Un super yacht dans son élément naturel, à l’entrée de Bonifacio

Dans les bouches de Bonifacio, les yachts rutilants se suivent et ne se ressemblent pas, nous en verrons même un équipé d’un gigantesque toboggan ! Nous remontons vers Porto-Vecchio, et c’est finalement dans le golfe de Porto Novo que nous trouverons refuge pour laisser passer le coup de vent, qui s’illustre tristement en faisant partir en fumée plusieurs milliers d’hectares dans le Sud-Est de la France et en Haute-Corse. Le golfe est sauvage, très bien abrité, et il y a la 4G (de temps en temps)… bref, c’est parfait pour quelques jours !

Porto Novo, une bonne alternative au golfe de Sant-Manza un peu plus au Sud pour laisser passer un coup de mistral.

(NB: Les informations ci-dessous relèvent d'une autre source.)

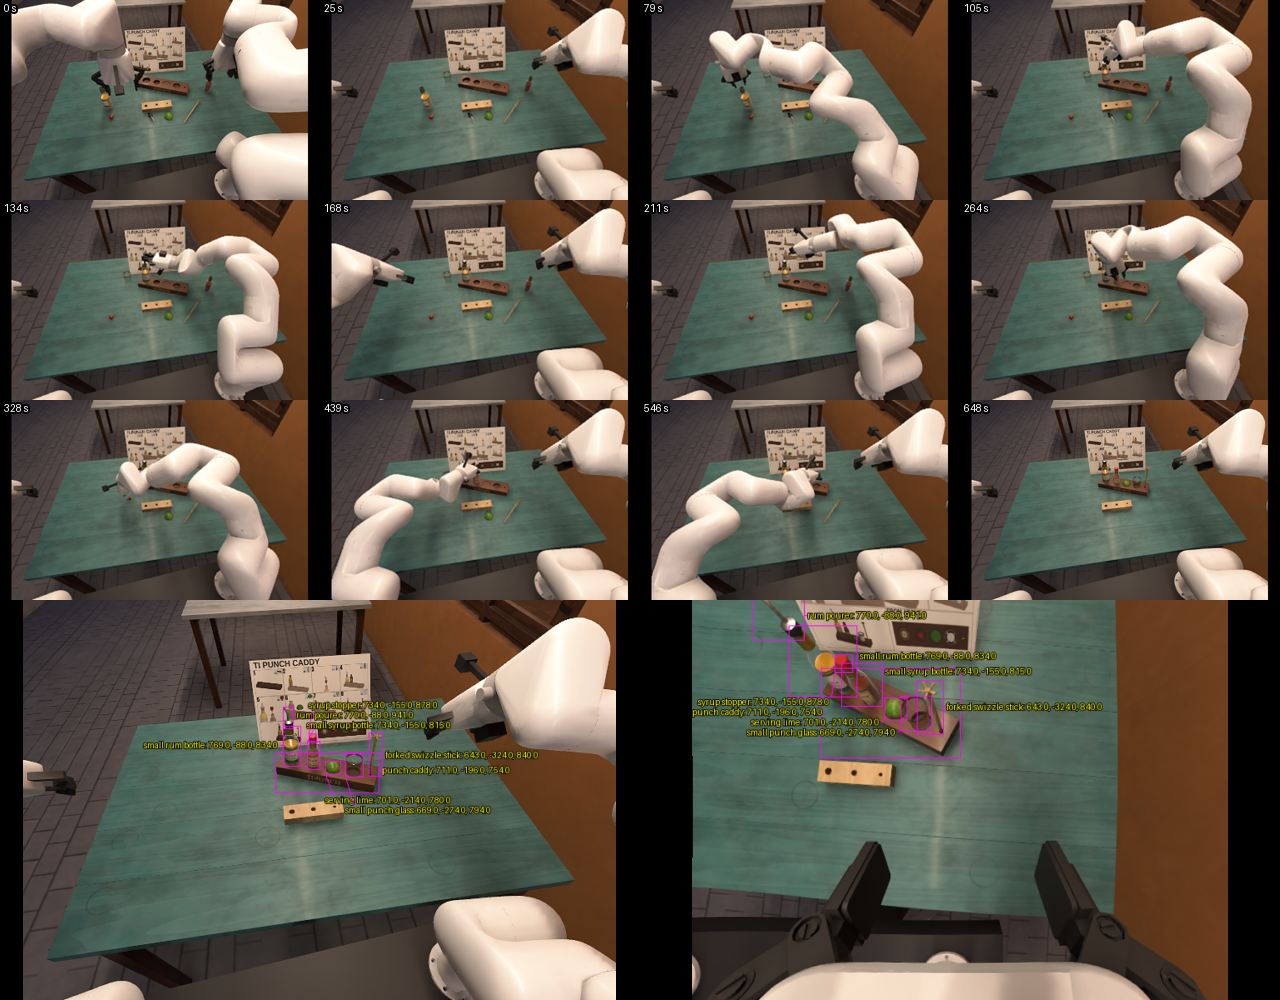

Quelques heures après notre arrivée, nous voyons au loin la silhouette familière de Kawâne qui a décidé de nous rejoindre pour quelques jours. La tentative d’apéro à leur bord tournera court, le vent ayant levé un clapot trop fort pour permettre la traversée d’Elaya. Je suis toujours obsédé par notre fuite électrique, et Fabien (le capitaine de Kawâne) me propose de passer me donner un coup de main équipé de son propre testeur (son bateau est aussi en aluminium). J’espérais que le mien débloquait, mais non, il y a bien une fuite. Après une journée passée à trifouiller dans les fonds, il faut se rendre à l’évidence, nous n’y comprenons rien. Notre ampèremètre n’est pas d’accord avec les testeurs, les mesures prises coupe-circuits ouverts et fermés ne sont pas cohérentes, et il ne semble pas y avoir une seule fuite mais plusieurs … bref, nous sommes complètement à la masse (ah ah ah). La nuit va tomber et nous nous apprêtons à abandonner nos recherches, fuite non résolue ; je veux juste installer mon multimètre à un endroit plus accessible que sous le plancher de la descente, en l’espèce à la table à cartes. Malheureusement, celui-ci ne détecte aucune fuite entre le « moins » du panneau électrique et ma reprise de cadène pourtant connectée à la coque … Vérification faite, les testeurs ne voient plus rien non plus, la fuite est résolue …. Bref, je suis soulagé mais frustré !

Nous avions prévu de ne passer que quelques jours ici, mais nous y sommes bien, nos batteries sont à 100% tout le temps grâce à Evinrude (notre éolienne, à qui Sarah ses parents ont maladroitement donné un nom de moteur hors-bord en hommage à la libellule de Bernard et Bianca), on capte Internet, et nous sommes bien accrochés dans le fond de sable. On aura quand même un coup d’adrénaline en entendant des coups de corne de brume pas très loin : un vieux grément qui tentait de prévenir son voisin de devant qu’il dérapait. Plus de peur que de mal pour eux (ils repartiront en mer après quelques tentatives), comme pour les trois autres bateaux que nous verrons déraper, heureusement avec des propriétaires réactifs à bord … c’est là qu’on est content d’avoir investi dans un mouillage surdimensionné ! Prochaine étape, Porto-Vecchio, où nous récupérerons mon frère (impatient de revoir sa nièce).